Tuesday, February 28, 2012

After a blustery start on the day, we ended with bright sunshine and some nice new snow. It's hard to say how much snow we actually got here, but I measured just under 4 inches this morning. Some locations got as much as a foot or more, according to the weather report. The temperature remained pretty seasonal all day, but tonight it has slipped into the single numbers above zero, and may dip below zero overnight. We were interested that with yesterday's snow, the measurement on Mt. Mansfield is a little above what it was last year at this time - and last year we thought we had lots of snow. The continued cold nights will also continue to make ice, so it's looking a little more "normal" for our Ice-Out Contest than it did a week ago. We still have a month of craziness to go, so who knows!

Woody is enjoying having the workers here doing the insulating on the house. It seems to amuse him to sit on a window sill and watch them as they pass back and forth to their trucks. He even ventured outside at one point to investigate them; but it was way too windy for him to stay long today, although he made several short trips and rushed to check out the path Fred shoveled for them to get around to the back of the house. Woody loves to go outside and pop up on the deck railing so he can peer in at me as I'm working here at the computer. That's his signal for me to get up and go to the back door to let him in - even when he's just come from the open garage. He never seems to get that he could go back they way he came.
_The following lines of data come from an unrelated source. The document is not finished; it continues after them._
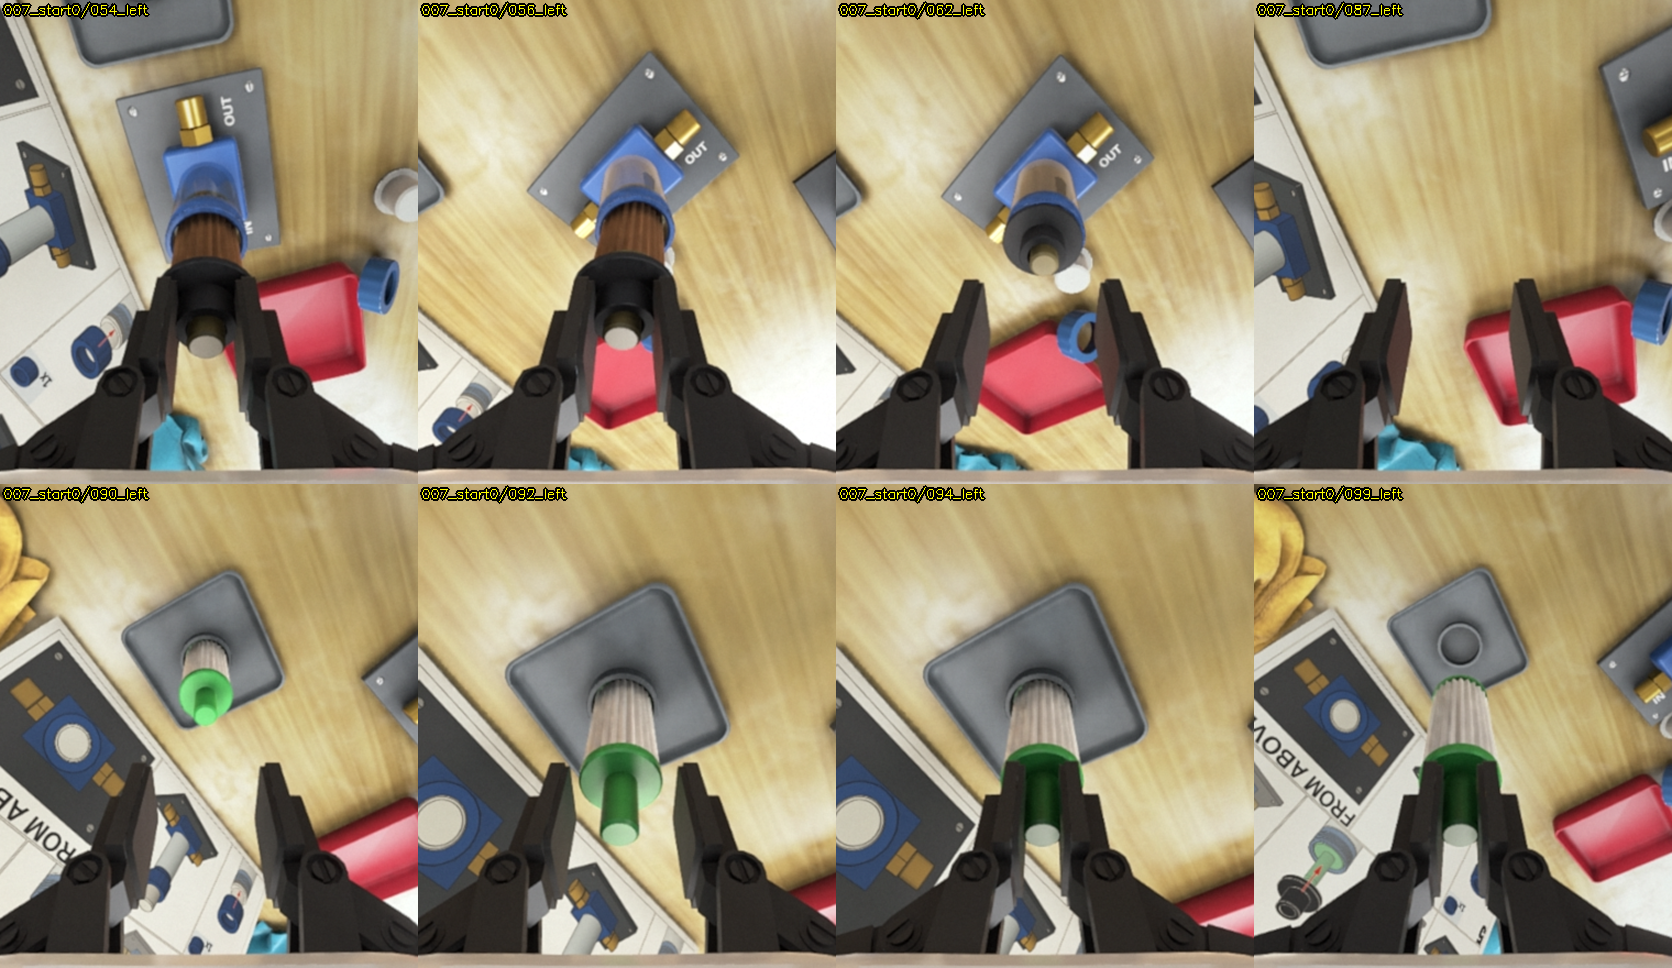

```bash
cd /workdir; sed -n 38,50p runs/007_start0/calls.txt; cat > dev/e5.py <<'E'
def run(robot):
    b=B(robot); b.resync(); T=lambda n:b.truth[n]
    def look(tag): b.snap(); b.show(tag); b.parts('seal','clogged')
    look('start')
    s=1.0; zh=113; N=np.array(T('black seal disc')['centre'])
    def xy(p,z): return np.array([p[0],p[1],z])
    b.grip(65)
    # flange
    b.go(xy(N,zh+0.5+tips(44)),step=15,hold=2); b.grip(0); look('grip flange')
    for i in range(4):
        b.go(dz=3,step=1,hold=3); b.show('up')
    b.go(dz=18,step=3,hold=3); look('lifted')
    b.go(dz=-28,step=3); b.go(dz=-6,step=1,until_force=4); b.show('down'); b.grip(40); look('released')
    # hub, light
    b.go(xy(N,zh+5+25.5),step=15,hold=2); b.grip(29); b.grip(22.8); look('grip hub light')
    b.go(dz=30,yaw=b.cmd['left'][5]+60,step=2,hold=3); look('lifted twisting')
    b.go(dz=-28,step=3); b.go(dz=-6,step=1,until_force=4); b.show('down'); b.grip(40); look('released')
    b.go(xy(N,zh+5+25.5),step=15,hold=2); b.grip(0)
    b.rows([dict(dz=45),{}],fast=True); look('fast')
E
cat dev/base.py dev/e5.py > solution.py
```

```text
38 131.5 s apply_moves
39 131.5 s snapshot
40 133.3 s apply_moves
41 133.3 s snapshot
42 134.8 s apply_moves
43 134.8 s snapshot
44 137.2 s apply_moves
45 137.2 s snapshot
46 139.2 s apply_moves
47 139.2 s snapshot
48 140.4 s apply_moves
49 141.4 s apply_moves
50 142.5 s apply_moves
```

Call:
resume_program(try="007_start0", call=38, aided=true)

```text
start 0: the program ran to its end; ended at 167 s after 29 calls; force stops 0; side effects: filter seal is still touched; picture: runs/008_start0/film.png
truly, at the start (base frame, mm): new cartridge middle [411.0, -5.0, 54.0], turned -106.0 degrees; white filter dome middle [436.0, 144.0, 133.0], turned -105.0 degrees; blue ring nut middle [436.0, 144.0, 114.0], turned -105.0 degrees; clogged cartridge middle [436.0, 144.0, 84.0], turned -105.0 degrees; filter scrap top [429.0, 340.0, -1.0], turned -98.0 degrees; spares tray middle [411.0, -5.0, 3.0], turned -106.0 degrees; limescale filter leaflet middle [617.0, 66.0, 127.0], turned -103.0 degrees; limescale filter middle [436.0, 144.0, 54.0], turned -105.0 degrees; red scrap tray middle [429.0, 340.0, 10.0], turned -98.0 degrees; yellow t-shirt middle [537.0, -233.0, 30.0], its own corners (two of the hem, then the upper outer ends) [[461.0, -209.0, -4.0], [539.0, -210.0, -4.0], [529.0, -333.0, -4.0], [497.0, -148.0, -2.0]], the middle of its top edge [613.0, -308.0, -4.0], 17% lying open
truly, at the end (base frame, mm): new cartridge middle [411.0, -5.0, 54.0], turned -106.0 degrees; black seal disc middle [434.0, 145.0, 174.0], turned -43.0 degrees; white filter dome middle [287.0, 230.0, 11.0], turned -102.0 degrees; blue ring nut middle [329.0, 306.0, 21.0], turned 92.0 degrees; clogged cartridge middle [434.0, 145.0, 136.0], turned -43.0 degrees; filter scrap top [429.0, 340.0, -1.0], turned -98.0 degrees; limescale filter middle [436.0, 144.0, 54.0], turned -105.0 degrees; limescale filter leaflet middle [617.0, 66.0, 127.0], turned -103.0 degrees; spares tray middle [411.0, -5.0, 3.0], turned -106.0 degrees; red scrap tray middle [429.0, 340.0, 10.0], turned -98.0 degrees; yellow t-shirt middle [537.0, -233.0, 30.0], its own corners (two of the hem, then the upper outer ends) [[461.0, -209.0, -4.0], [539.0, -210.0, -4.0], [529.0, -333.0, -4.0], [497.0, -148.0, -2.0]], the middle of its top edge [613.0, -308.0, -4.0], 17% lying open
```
You can see we have built up quite a bit of snow in the past few days. We hadn't needed to shovel walks until this week, just when the work was scheduled on the house.

Since working on the correspondence with the Vermont Agriculture Experiment Station from years ago, I became curious about when the experiment station was founded. The university was founded in 1791, and merged with the Vermont Agricultural College around 1865. The agriculture research department took over the old Medical College building, turning the medical lab into a milk lab. Then they added a botanical lab and eventually had a dorm in the same building. In 1892 the university awarded their first baccalaureate degree in agriculture. Prof. Joseph Hills, to whom much of the correspondence our historical society has is directed, became head of the experiment station in 1893. Apparently giving away fruit trees in 1892 was their way of reaching farmers - great public relations, and I'm still amazed at how many people availed themselves of the station's services.

I learned something else while researching UVM's Agriculture Experiment Station: In 1924, the first radio broadcast in Vermont originated from the UVM station, WCAX, which was run by students. Now, of course, WCAX are the call letters for Vermont's foremost and oldest television station. The television station was WMVT when it started in 1954, but in 1955 the call letters were changed to WCAX-TV.